Au récit propre se mêlent des extraits ou des textes entiers des personnages auteurs. Les trois contes de Ted Cole (La souris qui rampait entre les cloisons, La trappe dans le plancher et Le bruit de quelqu’un qui essaie de ne pas faire de bruit) illustrent des situations dans lesquelles Ruth est plongée: ils entourent les terreurs d’une brume d’irréalité, ils subliment la peur et lui refusent le droit de s’installer, s’imposent comme une fuite du réel vers l’imaginaire. De même, les premiers chapitres des livres de Ruth prennent pied dans le récit et font écho à ses propres expériences. Elle à qui les lecteurs reprochent d’écrire sur des faits qu’elle n’a pas vécu (mariage, veuvage, grossesse, divorce, etc.) finit par être l’illustration même des textes qu’elle a écrit. Elle devient cette « veuve pour un an », cette veuve de papier qu’on lui a reproché de décrire.  Il y aussi tout un chapitre qui reprend les épanchements de Ruth dans son journal intime. Faute de connaître le personnage, on connaît ses pensées. Enfin, quelques chapitres des textes de Marion offrent une variation sur le thème des enfants disparus. Ils sont l’exutoire dans lequel la mère blessée tente de retrouver pied.

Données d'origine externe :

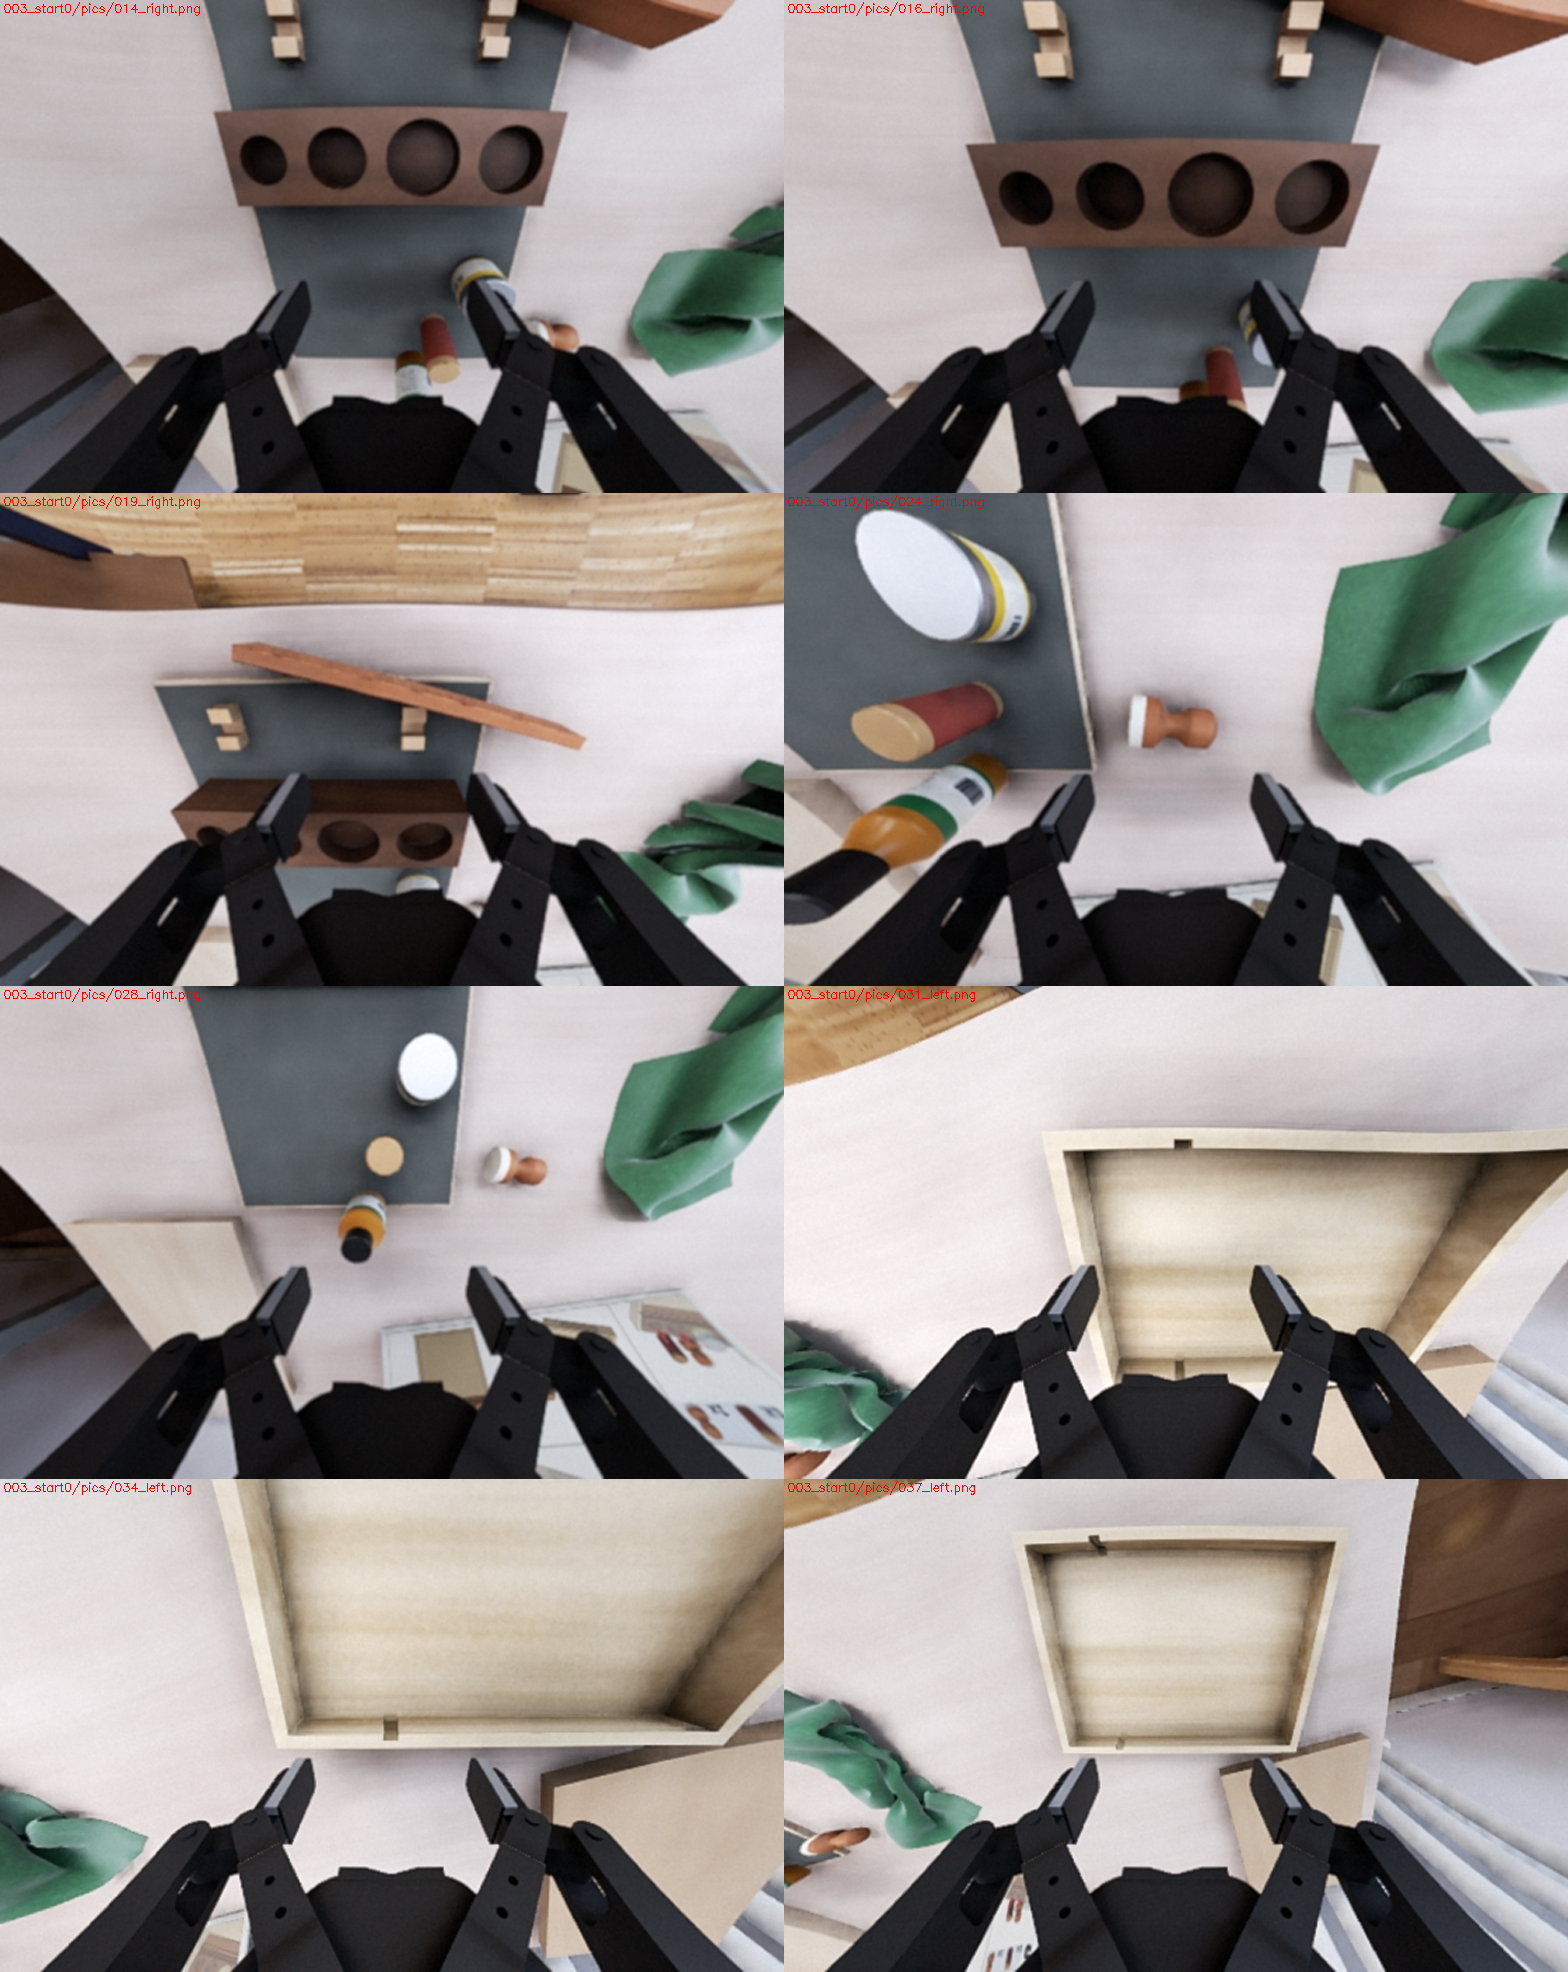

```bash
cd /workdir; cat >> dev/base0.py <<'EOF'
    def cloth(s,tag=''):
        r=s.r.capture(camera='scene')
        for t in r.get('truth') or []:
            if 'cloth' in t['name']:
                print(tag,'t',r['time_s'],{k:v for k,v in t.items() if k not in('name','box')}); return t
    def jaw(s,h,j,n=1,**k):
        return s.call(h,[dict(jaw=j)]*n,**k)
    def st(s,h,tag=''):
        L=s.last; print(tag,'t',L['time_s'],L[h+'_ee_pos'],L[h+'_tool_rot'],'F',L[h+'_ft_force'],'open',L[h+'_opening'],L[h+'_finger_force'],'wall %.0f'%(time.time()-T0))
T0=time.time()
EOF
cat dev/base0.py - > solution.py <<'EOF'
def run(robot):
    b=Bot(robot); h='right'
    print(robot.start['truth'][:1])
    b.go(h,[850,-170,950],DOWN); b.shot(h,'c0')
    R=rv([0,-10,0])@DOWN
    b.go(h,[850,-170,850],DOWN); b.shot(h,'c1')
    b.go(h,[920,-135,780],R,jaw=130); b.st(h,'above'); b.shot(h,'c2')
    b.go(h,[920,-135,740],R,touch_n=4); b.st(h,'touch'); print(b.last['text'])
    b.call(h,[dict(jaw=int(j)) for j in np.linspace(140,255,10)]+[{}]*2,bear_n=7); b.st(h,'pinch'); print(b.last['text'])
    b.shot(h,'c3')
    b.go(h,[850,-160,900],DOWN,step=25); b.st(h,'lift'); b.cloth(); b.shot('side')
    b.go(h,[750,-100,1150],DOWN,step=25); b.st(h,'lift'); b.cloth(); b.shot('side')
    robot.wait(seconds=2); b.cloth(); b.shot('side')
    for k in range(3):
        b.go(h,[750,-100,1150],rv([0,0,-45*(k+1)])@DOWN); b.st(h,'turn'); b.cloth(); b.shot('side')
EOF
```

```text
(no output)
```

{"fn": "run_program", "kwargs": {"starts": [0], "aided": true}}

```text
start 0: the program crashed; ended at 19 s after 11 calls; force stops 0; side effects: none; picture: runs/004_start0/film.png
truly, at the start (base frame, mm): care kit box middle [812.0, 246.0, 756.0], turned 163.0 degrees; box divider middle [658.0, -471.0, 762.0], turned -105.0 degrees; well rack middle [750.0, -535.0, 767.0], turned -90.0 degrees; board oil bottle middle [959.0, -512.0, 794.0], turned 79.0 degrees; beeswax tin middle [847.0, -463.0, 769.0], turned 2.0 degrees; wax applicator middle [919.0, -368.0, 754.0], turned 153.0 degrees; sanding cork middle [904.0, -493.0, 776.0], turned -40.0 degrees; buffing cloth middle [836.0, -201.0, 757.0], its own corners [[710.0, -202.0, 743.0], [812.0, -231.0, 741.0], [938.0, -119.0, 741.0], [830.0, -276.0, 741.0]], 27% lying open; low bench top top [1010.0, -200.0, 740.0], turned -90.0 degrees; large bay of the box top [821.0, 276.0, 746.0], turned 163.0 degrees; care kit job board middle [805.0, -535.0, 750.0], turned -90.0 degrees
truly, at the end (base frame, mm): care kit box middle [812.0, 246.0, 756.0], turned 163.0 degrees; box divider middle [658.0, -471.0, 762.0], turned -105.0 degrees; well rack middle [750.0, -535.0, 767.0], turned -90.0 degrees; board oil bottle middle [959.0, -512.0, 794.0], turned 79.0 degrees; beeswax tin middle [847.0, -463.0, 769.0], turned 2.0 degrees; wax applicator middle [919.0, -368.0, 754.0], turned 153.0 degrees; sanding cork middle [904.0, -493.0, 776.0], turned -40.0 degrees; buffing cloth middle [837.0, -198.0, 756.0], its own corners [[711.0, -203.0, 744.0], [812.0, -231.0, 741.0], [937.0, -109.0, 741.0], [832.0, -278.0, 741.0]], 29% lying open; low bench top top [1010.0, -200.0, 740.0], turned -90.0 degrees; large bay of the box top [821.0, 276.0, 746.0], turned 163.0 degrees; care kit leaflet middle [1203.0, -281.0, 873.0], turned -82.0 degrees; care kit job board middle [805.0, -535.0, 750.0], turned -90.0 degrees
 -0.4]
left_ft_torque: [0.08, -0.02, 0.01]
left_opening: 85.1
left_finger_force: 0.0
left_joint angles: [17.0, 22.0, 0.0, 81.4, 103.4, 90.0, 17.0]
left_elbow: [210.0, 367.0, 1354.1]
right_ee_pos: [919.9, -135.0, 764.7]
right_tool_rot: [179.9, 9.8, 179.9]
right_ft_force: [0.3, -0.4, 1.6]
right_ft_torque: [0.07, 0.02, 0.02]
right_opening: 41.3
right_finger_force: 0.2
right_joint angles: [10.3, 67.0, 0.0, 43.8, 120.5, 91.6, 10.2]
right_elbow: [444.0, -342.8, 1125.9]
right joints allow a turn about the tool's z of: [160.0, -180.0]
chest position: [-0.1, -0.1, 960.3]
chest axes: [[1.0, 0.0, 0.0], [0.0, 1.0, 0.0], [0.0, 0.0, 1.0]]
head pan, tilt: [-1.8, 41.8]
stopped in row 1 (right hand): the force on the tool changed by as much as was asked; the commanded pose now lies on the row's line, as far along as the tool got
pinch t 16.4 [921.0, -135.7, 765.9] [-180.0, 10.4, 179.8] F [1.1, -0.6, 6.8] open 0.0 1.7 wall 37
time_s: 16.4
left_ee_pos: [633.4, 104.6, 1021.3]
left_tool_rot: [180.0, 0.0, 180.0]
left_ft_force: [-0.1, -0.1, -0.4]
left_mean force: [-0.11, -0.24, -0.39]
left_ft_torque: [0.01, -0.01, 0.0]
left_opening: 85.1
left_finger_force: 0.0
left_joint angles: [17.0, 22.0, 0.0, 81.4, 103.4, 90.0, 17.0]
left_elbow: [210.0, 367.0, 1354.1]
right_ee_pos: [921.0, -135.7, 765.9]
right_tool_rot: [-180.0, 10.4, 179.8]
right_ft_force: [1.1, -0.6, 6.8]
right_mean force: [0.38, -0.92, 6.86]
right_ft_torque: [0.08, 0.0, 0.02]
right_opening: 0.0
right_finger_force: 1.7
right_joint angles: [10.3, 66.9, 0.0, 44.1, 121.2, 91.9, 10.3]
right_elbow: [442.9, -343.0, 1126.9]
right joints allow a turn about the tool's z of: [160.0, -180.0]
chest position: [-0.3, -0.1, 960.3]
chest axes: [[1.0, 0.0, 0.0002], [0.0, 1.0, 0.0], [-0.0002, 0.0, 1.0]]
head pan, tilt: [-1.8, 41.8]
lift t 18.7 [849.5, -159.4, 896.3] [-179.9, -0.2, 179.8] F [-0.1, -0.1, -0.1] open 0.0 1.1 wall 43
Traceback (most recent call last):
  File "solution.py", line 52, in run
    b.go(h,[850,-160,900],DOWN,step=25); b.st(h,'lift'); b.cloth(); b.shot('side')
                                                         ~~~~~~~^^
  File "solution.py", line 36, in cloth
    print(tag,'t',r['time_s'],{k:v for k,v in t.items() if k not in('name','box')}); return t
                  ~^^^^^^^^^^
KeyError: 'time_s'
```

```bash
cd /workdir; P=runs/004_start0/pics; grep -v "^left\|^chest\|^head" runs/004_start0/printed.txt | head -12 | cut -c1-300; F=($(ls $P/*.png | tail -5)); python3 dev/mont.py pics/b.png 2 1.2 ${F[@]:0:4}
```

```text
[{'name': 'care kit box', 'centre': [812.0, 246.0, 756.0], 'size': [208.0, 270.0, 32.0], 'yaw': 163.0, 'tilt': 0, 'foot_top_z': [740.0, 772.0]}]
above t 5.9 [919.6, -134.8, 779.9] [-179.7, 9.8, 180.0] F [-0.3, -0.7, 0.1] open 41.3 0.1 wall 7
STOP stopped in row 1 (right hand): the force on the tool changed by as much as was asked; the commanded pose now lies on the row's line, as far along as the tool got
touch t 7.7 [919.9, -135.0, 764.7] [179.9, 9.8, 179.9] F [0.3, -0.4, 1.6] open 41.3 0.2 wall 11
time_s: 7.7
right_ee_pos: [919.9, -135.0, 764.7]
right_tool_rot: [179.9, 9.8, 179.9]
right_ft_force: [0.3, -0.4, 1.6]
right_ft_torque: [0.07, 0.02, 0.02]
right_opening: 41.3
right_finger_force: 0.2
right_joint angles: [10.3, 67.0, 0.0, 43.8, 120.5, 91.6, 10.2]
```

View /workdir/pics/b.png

La langue de John Irving est savoureuse: elle allie des descriptions minutieuses voire cliniques à un langage grossier et trivial qu’enrobe parfois une poésie folle. L’auteur manie la prétérition et les effets d’annonce avec talent. Le récit n’est qu’un constant développement de détails, une retouche infinie de situations. Il me semble aussi que le texte est une variation autour de la quête: celle d’un adolescent après son premier amour, celle d’une mère après ses enfants, celle d’une romancière après son œuvre, celle d’un policier après la vérité, etc.